Leto, conocido por sus performances intensas, intenta infundir humanidad a Morbius, pero su interpretación queda atrapada entre lo grandilocuente y lo confuso. La película oscila entre momentos de vulnerabilidad emocional y escenas de acción exageradas, sin lograr un equilibrio coherente.
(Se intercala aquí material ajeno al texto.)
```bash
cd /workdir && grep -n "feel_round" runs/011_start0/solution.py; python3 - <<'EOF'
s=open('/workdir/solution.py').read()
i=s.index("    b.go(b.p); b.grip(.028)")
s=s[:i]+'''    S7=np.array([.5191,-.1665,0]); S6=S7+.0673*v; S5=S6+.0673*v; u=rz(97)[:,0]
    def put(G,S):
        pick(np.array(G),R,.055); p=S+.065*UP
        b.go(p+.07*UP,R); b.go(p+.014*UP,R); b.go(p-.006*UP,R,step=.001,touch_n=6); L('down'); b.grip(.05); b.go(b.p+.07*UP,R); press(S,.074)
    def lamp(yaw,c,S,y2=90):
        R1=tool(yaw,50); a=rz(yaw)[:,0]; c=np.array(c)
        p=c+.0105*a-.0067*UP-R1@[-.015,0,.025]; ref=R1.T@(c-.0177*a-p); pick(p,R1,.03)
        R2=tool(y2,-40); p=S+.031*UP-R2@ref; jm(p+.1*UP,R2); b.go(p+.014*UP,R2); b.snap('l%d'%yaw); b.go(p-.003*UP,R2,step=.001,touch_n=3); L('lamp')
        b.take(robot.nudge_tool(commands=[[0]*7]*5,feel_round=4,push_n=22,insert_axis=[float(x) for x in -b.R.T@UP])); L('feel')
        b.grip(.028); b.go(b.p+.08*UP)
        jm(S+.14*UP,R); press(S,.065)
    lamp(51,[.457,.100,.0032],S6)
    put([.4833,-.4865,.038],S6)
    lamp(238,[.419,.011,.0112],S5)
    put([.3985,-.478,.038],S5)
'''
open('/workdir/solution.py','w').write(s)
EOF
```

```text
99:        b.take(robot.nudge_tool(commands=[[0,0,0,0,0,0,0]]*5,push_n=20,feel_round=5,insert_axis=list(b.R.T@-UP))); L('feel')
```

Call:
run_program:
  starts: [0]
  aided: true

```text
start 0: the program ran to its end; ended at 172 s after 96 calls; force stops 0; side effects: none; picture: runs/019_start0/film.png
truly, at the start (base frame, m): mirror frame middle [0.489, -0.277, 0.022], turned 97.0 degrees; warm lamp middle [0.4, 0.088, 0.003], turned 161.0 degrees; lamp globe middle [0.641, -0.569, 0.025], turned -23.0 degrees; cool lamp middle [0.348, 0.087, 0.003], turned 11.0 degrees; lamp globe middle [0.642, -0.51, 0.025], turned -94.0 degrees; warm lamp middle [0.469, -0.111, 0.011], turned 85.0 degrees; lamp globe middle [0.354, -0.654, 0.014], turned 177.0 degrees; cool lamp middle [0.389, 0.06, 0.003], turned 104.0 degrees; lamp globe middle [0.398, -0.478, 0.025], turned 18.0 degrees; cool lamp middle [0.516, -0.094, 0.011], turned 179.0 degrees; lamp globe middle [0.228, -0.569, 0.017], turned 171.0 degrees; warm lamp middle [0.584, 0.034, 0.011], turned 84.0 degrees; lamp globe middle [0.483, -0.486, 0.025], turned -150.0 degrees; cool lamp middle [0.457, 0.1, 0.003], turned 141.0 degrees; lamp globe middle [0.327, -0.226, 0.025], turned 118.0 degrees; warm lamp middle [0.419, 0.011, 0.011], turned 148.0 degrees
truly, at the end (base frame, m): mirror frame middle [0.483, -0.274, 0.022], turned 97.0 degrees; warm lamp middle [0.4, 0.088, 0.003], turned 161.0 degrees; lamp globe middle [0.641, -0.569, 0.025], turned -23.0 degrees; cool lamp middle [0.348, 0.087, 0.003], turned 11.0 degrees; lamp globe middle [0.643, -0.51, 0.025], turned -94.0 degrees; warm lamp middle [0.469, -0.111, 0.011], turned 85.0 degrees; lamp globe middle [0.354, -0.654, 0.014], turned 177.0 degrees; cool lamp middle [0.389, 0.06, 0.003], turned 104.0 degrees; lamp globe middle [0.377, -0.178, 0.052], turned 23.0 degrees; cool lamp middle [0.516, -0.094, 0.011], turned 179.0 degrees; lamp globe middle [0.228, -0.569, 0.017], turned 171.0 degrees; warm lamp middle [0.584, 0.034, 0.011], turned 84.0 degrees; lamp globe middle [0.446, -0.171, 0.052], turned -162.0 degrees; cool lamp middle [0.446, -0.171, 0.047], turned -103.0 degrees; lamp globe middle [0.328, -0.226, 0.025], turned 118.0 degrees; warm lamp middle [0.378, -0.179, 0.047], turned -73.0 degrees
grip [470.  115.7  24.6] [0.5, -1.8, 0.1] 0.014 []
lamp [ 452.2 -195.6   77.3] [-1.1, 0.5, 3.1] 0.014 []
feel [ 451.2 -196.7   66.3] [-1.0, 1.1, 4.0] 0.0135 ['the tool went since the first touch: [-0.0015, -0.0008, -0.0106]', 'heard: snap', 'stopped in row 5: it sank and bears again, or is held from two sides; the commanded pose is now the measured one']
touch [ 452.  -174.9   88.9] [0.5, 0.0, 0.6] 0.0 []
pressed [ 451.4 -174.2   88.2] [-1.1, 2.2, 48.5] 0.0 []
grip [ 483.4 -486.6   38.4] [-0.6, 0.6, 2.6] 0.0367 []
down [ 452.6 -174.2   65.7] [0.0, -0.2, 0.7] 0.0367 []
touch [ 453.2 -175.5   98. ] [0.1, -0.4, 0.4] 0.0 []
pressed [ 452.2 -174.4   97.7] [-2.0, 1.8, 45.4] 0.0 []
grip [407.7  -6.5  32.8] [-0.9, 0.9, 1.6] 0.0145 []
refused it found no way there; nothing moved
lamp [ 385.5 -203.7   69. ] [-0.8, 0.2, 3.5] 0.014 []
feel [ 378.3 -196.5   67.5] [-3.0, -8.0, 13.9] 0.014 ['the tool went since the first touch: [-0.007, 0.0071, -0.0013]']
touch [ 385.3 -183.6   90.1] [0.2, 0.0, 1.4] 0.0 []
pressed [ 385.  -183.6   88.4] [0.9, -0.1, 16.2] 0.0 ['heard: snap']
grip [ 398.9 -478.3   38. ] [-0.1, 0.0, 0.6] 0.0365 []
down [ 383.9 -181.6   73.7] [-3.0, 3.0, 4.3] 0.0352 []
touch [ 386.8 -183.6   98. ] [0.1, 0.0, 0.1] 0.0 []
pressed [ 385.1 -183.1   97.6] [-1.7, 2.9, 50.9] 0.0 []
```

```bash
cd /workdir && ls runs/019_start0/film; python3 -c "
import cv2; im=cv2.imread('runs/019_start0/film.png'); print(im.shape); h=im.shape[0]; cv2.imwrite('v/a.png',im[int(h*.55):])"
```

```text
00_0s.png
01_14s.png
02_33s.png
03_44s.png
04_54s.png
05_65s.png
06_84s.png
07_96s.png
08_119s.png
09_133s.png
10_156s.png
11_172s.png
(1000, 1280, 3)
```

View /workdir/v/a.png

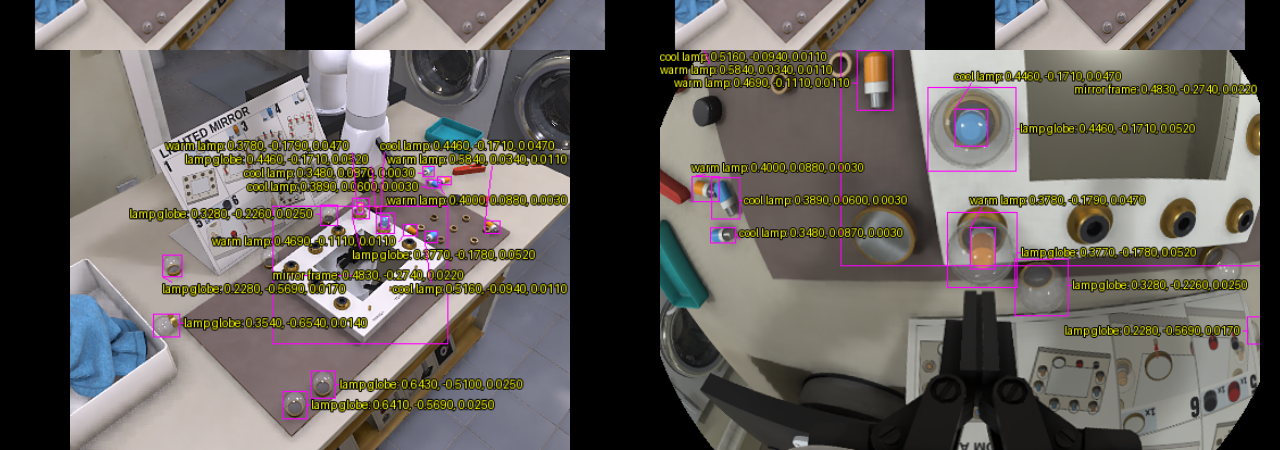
Matt Smith, por otro lado, roba el show con una actuación más sutil y ambiguamente carismática, aunque su personaje carece del desarrollo necesario para justificar su importancia en la trama.

La banda sonora, compuesta por Jon Ekstrand, intenta elevar el tono épico de la película con temas como «Cerro de la Muerte» y «Injection», pero incluso aquí la ejecución es desigual. La música a menudo compite con la acción en lugar de complementarla, creando un caos sensorial que distorsiona más que enriquece la experiencia.

La trama, basada en el cómic The Amazing Spider-Man #101 (octubre 1971), explora la dualidad moral de Morbius y su lucha interna contra su naturaleza vampírica. Sin embargo, la película falla al no profundizar lo suficiente en este conflicto. Las escenas clave, como el momento en que Morbius se da cuenta de las consecuencias de su «cura», carecen del peso emocional necesario para generar empatía. En cambio, se sienten rushed y superficiales.

La paleta de colores, dominada por tonos turquesas oscuros y negros profundos, intenta crear una atmósfera ominosa, pero el diseño visual no logra compensar las deficiencias en la narrativa. La fotografía es competente, pero nada memorable.

En resumen, Morbius (2022) es un filme que promete más de lo que entrega. Aunque tiene momentos entretenidos y una atmósfera oscura atractiva, su falta de originalidad, desarrollo de personajes y coherencia narrativa lo convierten en una experiencia mediocre.